What about institutions?

Another pertinent question is the relative importance of economic fundamentals (such as those considered above) and institutional factors (such as government policies and local administrative structures). It seems clear that the latter cannot be ignored in Tanzania’s case. The project finds evidence that villagisation (early 1970s) and state agricultural marketing (in the late 1970s and early 1980s) impacted adversely on rural areas, while over the same period policies for local government made it more difficult for urban areas to respond to the influx of migrants. In fact, local government was abolished between 1972 and 1982 and has only gradually been restored since. While the Local Government Reform Programme has now put a coherent framework in place for the administration of urban areas, urban authorities still face difficulties due to lengthy procedures and inadequate resources.

Lessons: What next?

Here then are some thoughts on lessons learned from this project and issues raised by it:

  1. Research in Africa is often hampered by lack of data. Census data is more often used for demographic than economic analysis but this project has shown how useful it can be.
  2. Cross country studies in Africa are now quite common (despite reservations about the comparability of data), regional studies much less so. Yet, in large countries like Tanzania, conditions can vary widely between regions and this regional variation may be more helpful in illuminating research questions than national aggregates. National aggregates hide much important local detail.
  3. On the role of economic fundamentals, there can be little doubt that poor internal communications (particularly roads), the small size of the domestic market and difficulties accessing potential international markets (including port capacity) have all impeded economic growth in Tanzania. This shows up particularly in the relative weakness of the urban economy; it also points to areas that policy needs to address if the urban economy is to be strengthened.
  4. It would have been good, if suitable data had been available, to harness the insights of New Economic Geography to better understand the role of transport costs and agglomeration economies in the urbanisation process.
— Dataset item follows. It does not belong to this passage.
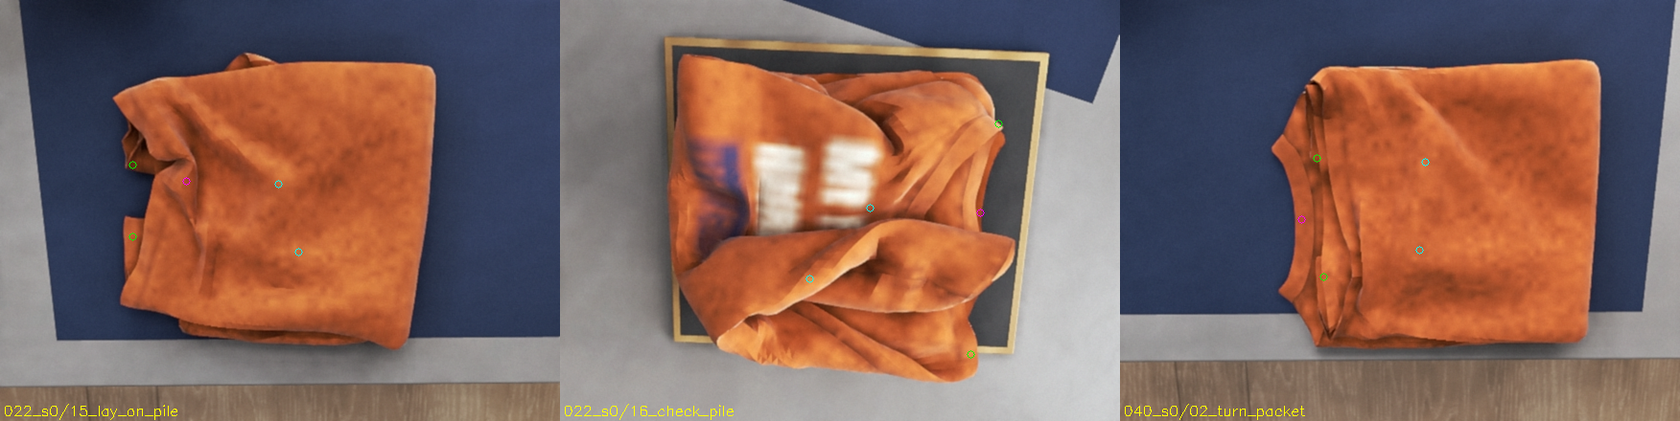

As more data becomes available, this would be a promising avenue for future research.
  5. While rapid population growth is sometimes seen as a positive factor because it boosts the working age population, this view needs to be balanced by noting the downsides: In Tanzania, about half the population is under 17 years of age; and despite rapid urbanisation, the rural population has increased threefold. The pressure of population on land and other natural resources is creating severe strains in rural areas; at the same time urban areas have been overwhelmed by an 18-fold increase in population for which urban authorities simply do not have the capabilities and resources to provide even basic services. This suggests a role for a more active population policy in Tanzania.
  6. Turning to local government, district administration has historically assumed a primarily rural context and given priority to rural development. However, as settlements increase in size and existing urban areas attract more people, the problems that need to be addressed are increasingly urban in character. Government officials in Tanzania recognise this and have adopted policies aimed at an orderly progression up the urban hierarchy. However, making these policies work well in practice is not easy, with particular difficulties being encountered in relation to land use change, procedural challenges and lack of resources to enable newly established urban councils to discharge their responsibilities – weak property taxation being a particular problem. These issues arise in many other African countries, suggesting scope for pooling experience to identify the best ways to resolve these problems.

Strengthening the role of Africa’s urban areas

Strengthening the role of Africa’s urban areas as engines of growth remains a major challenge; while research can make a contribution, the focus needs increasingly to be on appropriate policies and the mobilisation of resources in support of those policies.